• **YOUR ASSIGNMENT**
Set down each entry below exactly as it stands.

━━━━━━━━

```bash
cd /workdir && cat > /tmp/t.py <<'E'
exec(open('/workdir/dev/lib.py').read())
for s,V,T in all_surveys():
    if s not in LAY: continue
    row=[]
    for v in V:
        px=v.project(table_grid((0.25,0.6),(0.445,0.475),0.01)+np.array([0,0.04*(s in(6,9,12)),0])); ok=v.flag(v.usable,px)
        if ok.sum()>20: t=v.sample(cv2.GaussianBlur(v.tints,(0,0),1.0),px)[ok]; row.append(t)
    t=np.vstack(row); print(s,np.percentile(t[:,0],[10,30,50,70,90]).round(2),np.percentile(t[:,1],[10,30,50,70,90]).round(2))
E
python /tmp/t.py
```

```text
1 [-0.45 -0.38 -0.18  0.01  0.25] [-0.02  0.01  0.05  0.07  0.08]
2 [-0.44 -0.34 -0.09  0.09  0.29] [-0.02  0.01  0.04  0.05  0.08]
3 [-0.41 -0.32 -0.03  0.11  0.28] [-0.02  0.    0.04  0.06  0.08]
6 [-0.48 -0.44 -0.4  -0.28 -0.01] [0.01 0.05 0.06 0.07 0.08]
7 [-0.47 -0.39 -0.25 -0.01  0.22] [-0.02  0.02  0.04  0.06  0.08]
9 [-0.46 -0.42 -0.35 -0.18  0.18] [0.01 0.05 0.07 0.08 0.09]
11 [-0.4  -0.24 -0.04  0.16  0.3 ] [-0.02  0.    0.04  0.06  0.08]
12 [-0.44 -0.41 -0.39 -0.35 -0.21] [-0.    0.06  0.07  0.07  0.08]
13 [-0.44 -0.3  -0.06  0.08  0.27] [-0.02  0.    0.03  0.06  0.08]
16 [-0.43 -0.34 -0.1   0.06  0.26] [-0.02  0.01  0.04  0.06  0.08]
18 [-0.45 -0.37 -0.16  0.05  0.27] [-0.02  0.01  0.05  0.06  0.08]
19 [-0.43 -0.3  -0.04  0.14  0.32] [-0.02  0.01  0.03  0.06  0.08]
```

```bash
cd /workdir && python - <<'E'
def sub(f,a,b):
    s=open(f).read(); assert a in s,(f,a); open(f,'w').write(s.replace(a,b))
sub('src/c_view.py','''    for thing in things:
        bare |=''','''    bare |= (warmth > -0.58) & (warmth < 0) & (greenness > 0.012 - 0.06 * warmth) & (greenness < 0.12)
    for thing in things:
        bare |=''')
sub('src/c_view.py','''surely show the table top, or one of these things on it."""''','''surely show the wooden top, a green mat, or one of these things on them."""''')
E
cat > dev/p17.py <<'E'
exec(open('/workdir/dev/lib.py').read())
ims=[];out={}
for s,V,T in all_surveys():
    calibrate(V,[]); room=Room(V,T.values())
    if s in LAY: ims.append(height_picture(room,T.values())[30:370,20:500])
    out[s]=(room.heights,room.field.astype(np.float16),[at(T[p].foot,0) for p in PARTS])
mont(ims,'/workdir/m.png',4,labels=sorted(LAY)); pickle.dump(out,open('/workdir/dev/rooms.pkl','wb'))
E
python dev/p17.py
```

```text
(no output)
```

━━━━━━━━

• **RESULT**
```bash
cd /workdir && cat > /tmp/t.py <<'E'
exec(open('/workdir/dev/lib.py').read())
for s,V,T in all_surveys():
    if s not in LAY: continue
    row=[]
    for v in V:
        px=v.project(table_grid((0.25,0.6),(0.445,0.475),0.01)+np.array([0,0.04*(s in(6,9,12)),0])); ok=v.flag(v.usable,px)
        if ok.sum()>20: t=v.sample(cv2.GaussianBlur(v.tints,(0,0),1.0),px)[ok]; row.append(t)
    t=np.vstack(row); print(s,np.percentile(t[:,0],[10,30,50,70,90]).round(2),np.percentile(t[:,1],[10,30,50,70,90]).round(2))
E
python /tmp/t.py
```

```text
1 [-0.45 -0.38 -0.18  0.01  0.25] [-0.02  0.01  0.05  0.07  0.08]
2 [-0.44 -0.34 -0.09  0.09  0.29] [-0.02  0.01  0.04  0.05  0.08]
3 [-0.41 -0.32 -0.03  0.11  0.28] [-0.02  0.    0.04  0.06  0.08]
6 [-0.48 -0.44 -0.4  -0.28 -0.01] [0.01 0.05 0.06 0.07 0.08]
7 [-0.47 -0.39 -0.25 -0.01  0.22] [-0.02  0.02  0.04  0.06  0.08]
9 [-0.46 -0.42 -0.35 -0.18  0.18] [0.01 0.05 0.07 0.08 0.09]
11 [-0.4  -0.24 -0.04  0.16  0.3 ] [-0.02  0.    0.04  0.06  0.08]
12 [-0.44 -0.41 -0.39 -0.35 -0.21] [-0.    0.06  0.07  0.07  0.08]
13 [-0.44 -0.3  -0.06  0.08  0.27] [-0.02  0.    0.03  0.06  0.08]
16 [-0.43 -0.34 -0.1   0.06  0.26] [-0.02  0.01  0.04  0.06  0.08]
18 [-0.45 -0.37 -0.16  0.05  0.27] [-0.02  0.01  0.05  0.06  0.08]
19 [-0.43 -0.3  -0.04  0.14  0.32] [-0.02  0.01  0.03  0.06  0.08]
```

```bash
cd /workdir && python - <<'E'
def sub(f,a,b):
    s=open(f).read(); assert a in s,(f,a); open(f,'w').write(s.replace(a,b))
sub('src/c_view.py','''    for thing in things:
        bare |=''','''    bare |= (warmth > -0.58) & (warmth < 0) & (greenness > 0.012 - 0.06 * warmth) & (greenness < 0.12)
    for thing in things:
        bare |=''')
sub('src/c_view.py','''surely show the table top, or one of these things on it."""''','''surely show the wooden top, a green mat, or one of these things on them."""''')
E
cat > dev/p17.py <<'E'
exec(open('/workdir/dev/lib.py').read())
ims=[];out={}
for s,V,T in all_surveys():
    calibrate(V,[]); room=Room(V,T.values())
    if s in LAY: ims.append(height_picture(room,T.values())[30:370,20:500])
    out[s]=(room.heights,room.field.astype(np.float16),[at(T[p].foot,0) for p in PARTS])
mont(ims,'/workdir/m.png',4,labels=sorted(LAY)); pickle.dump(out,open('/workdir/dev/rooms.pkl','wb'))
E
python dev/p17.py
```

```text
(no output)
```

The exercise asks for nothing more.